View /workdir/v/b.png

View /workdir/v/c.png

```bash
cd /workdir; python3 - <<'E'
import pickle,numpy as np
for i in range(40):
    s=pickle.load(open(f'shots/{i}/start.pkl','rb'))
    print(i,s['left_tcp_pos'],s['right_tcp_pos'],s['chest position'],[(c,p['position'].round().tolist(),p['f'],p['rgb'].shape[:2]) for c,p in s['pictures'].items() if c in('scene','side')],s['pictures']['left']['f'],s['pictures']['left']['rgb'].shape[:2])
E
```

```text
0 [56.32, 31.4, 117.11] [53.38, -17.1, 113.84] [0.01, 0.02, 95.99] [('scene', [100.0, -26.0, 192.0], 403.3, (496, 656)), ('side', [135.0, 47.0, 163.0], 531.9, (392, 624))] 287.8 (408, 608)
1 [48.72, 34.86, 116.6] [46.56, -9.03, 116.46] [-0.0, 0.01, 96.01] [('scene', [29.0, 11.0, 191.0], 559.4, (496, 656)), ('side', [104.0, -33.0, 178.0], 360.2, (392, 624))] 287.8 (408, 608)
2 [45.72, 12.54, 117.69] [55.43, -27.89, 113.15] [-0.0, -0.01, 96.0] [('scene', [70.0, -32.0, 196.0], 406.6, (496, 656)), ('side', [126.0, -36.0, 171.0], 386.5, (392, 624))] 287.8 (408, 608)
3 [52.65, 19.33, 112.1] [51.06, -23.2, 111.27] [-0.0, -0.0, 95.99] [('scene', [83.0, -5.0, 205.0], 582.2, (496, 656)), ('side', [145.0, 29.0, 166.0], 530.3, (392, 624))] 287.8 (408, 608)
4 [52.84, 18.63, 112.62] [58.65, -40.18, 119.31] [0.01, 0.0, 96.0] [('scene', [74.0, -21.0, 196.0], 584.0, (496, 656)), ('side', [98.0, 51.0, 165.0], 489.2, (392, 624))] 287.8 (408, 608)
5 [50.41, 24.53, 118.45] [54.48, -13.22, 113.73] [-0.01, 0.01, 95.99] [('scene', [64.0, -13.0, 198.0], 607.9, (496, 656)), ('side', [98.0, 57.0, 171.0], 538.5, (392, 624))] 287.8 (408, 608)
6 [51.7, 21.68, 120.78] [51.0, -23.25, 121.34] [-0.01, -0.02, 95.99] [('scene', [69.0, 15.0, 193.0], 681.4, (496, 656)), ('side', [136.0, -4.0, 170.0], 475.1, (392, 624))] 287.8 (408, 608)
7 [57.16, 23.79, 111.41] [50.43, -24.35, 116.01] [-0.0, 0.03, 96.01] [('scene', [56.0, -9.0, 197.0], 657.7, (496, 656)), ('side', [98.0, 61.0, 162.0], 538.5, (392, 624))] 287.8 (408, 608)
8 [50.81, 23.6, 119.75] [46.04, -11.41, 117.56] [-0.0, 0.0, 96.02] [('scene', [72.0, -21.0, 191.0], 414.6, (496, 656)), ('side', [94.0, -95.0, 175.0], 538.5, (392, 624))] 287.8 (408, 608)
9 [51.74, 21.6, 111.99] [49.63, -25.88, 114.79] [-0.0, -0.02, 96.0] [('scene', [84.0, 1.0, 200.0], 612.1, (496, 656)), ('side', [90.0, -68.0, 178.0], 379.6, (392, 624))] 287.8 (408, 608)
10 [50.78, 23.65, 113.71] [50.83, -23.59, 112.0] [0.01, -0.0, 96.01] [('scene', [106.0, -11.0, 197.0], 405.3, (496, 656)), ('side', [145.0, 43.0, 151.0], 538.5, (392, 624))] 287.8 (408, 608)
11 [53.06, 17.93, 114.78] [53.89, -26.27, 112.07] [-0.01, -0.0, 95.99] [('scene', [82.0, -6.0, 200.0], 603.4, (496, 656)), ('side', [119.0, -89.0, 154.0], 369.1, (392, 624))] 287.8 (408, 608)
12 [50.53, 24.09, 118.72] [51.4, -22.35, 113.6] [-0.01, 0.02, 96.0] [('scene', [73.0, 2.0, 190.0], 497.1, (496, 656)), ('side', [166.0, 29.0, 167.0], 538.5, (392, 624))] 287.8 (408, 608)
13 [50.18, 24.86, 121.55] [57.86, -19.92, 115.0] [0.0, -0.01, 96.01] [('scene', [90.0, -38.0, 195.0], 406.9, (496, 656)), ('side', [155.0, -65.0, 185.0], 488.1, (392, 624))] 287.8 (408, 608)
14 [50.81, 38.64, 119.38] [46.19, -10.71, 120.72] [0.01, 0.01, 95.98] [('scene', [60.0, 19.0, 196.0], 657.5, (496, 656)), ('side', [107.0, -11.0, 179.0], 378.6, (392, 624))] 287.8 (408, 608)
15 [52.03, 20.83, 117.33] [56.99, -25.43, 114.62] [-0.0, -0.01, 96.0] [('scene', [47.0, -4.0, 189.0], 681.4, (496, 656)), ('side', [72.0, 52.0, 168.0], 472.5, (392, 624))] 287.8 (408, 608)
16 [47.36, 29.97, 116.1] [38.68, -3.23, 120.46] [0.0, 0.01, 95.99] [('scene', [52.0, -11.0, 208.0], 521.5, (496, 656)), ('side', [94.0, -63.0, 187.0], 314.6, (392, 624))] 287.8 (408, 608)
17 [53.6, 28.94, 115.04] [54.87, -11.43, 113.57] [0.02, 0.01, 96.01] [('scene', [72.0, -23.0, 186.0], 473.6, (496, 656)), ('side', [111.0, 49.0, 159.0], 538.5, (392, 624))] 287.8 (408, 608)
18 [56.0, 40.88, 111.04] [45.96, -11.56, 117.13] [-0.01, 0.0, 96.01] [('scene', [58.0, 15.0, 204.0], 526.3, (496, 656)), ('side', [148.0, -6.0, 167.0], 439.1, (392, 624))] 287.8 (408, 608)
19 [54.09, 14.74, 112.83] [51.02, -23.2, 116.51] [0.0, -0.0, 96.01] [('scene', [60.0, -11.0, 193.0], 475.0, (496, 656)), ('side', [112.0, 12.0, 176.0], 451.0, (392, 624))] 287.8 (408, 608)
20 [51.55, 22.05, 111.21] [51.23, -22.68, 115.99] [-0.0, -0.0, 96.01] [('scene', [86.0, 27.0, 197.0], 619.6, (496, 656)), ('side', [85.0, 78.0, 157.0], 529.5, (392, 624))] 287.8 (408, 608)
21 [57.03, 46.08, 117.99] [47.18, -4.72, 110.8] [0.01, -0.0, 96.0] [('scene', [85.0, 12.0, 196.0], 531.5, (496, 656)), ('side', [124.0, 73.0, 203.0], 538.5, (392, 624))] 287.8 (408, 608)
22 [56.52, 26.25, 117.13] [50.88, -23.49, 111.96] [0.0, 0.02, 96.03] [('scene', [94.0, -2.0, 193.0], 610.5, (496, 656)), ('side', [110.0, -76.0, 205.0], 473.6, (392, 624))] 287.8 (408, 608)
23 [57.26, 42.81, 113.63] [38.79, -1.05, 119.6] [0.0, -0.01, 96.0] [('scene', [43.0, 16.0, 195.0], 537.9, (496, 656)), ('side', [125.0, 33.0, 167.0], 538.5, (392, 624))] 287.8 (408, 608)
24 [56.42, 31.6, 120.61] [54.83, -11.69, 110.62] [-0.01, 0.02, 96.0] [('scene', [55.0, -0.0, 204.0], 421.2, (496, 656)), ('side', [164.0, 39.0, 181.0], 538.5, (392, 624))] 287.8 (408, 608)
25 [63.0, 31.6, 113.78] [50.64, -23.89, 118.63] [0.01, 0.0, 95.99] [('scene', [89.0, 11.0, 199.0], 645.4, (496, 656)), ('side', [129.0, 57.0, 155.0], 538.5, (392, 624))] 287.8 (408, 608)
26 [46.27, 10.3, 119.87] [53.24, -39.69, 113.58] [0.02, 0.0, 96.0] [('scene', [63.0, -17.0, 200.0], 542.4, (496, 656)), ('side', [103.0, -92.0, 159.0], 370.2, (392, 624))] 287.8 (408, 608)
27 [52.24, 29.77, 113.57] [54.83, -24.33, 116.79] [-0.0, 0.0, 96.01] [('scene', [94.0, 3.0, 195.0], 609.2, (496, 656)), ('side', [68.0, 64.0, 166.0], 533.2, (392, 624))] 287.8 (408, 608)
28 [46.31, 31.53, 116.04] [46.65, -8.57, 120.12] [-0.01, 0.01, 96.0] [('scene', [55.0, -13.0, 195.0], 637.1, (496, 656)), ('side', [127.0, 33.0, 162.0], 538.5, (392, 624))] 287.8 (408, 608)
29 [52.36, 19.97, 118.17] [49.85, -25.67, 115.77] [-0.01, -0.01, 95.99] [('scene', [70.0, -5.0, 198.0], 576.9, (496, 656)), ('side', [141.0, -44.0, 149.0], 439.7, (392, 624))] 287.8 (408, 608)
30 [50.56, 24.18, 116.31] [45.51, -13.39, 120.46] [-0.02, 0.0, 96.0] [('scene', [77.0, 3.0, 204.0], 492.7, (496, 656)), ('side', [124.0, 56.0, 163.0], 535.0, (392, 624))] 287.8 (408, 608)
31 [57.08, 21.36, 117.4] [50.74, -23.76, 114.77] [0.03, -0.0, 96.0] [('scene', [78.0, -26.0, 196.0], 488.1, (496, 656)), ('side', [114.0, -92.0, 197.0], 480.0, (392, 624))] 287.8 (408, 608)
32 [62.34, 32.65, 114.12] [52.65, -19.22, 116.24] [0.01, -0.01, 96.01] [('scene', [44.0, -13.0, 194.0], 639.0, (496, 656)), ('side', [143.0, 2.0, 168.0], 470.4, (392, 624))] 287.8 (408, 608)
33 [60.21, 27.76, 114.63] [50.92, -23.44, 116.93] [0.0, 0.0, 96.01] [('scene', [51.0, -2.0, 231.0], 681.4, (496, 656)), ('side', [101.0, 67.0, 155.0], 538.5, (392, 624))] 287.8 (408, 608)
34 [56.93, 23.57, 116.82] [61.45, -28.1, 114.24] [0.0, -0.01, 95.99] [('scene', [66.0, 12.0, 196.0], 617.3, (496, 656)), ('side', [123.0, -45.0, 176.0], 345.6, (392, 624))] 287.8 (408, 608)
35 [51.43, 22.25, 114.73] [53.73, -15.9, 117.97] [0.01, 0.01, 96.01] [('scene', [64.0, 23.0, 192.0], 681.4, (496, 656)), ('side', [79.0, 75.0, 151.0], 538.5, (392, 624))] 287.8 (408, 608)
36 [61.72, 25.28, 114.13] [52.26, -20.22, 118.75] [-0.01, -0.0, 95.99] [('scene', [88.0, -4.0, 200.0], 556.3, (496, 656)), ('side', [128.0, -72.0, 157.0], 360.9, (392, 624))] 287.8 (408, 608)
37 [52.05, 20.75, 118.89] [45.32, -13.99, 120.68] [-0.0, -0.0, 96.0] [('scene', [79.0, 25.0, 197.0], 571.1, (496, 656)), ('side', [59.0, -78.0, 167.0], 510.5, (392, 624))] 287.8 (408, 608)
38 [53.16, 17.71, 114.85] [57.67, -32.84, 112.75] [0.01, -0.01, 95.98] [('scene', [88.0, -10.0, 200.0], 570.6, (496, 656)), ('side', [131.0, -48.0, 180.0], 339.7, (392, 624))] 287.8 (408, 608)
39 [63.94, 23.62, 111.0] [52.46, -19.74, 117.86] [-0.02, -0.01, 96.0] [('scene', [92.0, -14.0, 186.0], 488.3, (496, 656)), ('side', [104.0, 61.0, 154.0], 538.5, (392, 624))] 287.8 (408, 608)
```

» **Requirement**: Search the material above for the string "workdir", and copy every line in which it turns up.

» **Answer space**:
View /workdir/v/b.png
View /workdir/v/c.png
cd /workdir; python3 - <<'E'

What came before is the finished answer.